| U.S. Circuit Court for the District of Southern New York | Jan 2, 1903

LACOMBE, Circuit Judge.

A large part of the affidavits and of the argument seems to be directed to a rediscussion of the questions passed upon at final hearing, which need not now be re-examined. The decree forbade infringement of the patent, with the proviso that it was “not intended to restrain the use of defendant’s device, apparatus or aeolipyle, when placed at the smoke-collar of a furnace or stove or within six inches therefrom.” Judge Coxe interpreted this clause as meaning — it seems not susceptible of any other interpretation — that “if defendant uses the aeolipyle at the smoke-collar of a stove or furnace or within six inches of such collar it does not infringe; if, on the other hand, it uses the aeolipyle at a greater distance than this, it does infringe.”

The only questions here presented are: What is the aeolipyle? What is the smoke-collar? Within what distance of each other are they placed?

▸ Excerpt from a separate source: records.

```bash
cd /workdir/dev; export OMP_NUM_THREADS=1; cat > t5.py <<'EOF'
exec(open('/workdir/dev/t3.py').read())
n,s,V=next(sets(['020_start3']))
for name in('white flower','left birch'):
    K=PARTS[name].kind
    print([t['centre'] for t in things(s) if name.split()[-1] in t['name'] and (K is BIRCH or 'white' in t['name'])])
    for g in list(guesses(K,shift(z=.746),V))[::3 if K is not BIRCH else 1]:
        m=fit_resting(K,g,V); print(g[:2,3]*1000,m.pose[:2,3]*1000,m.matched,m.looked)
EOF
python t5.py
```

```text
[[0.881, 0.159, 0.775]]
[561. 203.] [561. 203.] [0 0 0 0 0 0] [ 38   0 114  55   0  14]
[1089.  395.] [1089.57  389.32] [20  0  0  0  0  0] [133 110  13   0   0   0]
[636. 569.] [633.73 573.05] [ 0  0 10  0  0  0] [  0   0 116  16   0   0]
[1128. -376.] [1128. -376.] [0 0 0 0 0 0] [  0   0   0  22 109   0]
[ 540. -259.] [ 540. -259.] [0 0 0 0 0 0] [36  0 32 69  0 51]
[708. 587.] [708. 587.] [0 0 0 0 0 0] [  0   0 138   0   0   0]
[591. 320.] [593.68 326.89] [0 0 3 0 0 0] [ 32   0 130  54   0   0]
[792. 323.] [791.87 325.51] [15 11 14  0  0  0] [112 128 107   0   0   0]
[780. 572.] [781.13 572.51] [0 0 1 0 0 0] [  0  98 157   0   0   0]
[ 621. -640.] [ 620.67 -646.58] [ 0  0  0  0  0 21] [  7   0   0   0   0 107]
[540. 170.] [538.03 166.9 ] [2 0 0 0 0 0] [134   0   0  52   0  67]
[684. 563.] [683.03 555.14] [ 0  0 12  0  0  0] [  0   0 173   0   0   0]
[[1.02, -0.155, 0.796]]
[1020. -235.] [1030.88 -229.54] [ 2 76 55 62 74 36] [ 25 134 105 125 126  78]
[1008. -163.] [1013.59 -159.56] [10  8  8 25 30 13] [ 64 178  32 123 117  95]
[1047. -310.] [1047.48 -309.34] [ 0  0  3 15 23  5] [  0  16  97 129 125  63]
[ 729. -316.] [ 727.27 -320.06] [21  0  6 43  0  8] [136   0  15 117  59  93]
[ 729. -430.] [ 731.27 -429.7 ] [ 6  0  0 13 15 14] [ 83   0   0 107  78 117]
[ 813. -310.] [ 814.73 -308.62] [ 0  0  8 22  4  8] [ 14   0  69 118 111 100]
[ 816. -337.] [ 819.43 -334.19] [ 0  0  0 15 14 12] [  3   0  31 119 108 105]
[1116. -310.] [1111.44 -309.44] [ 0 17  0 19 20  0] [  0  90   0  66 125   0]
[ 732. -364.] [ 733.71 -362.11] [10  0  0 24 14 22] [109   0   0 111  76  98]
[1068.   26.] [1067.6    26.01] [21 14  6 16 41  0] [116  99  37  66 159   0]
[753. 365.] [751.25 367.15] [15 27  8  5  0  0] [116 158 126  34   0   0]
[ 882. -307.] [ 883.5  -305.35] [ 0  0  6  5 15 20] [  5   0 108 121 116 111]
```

Dealing only with the concrete case now presented, the solution of the problem is simple; but the expressions of opinion on this mo*138tion are to be read as confined only to the concrete case now under discussion.

The aeolipyle is a complete structure adapted to be inserted in a smoke-pipe or at the lower end of a smoke-pipe. The shell or jacket in which the perforated damper works is part of the apparatus. This statement does not import that the shell may be elongated arbitrarily on the combustion side. In the devices as made up and sold before suit was brought, the shell extended in that direction inches— not an unreasonable amount to secure their affixing and allow free play to the perforated damper — and no change has been made in that length. The Zucker installment complained of does not exceed that limit.

The smoke-collar of a furnace, for the purposes of this motion, may be taken to be located at the place where the products of combustion have ceased to do work as useful heat producers, and are passing forth as waste products to be eliminated. Complications of the problem resulting from structural details of brickwork, etc., are out of this concrete case, for here that line of demarkation is readily accessible and easily located. The complainant does not claim that such line, in this case, lies any nearer the combustion chamber than the shell of the boiler. In making this statement the court has not overlooked the argument of complainant that the aeolipyle must, if it would escape infringement in the case of a furnace, be located much nearer the combustion chamber; but when the court held that infringement could not be predicated of the device when placed on the smoke-collar of a furnace, with long and tortuous radiating flues between it and such chamber, that point was eliminated from the problem now before us. The place where the products of combustion pass out from their field of useful activity to the conduit which discharges them is a hole. Through that hole in the structure complained of there projects a short section of pipe, fastened to the shell which encases the structure in which heat is generated by combustion and accomplishes its work. This short stub of pipe — it is six inches long —was not devised with any regard to the patent nor with any intent to evade the injunction. Manifestly, it is a collar — much more of a collar than the hole is — adapted to have a pipe applied to it, and seems fairly to be such a smoke-collar as the court had in mind. To what extent such a stub would have to be elongated in order to escape classification as “collar” we need not now inquire, no such question is presented in this case.

Upon motion to punish for contempt, doubtful questions are not to be resolved against the respondent, and, when it appears that the distance from the furthest end of the collar to the nearest end of the aeolipyle is not greater than the six inches allowed by the injunction, such motion should be denied.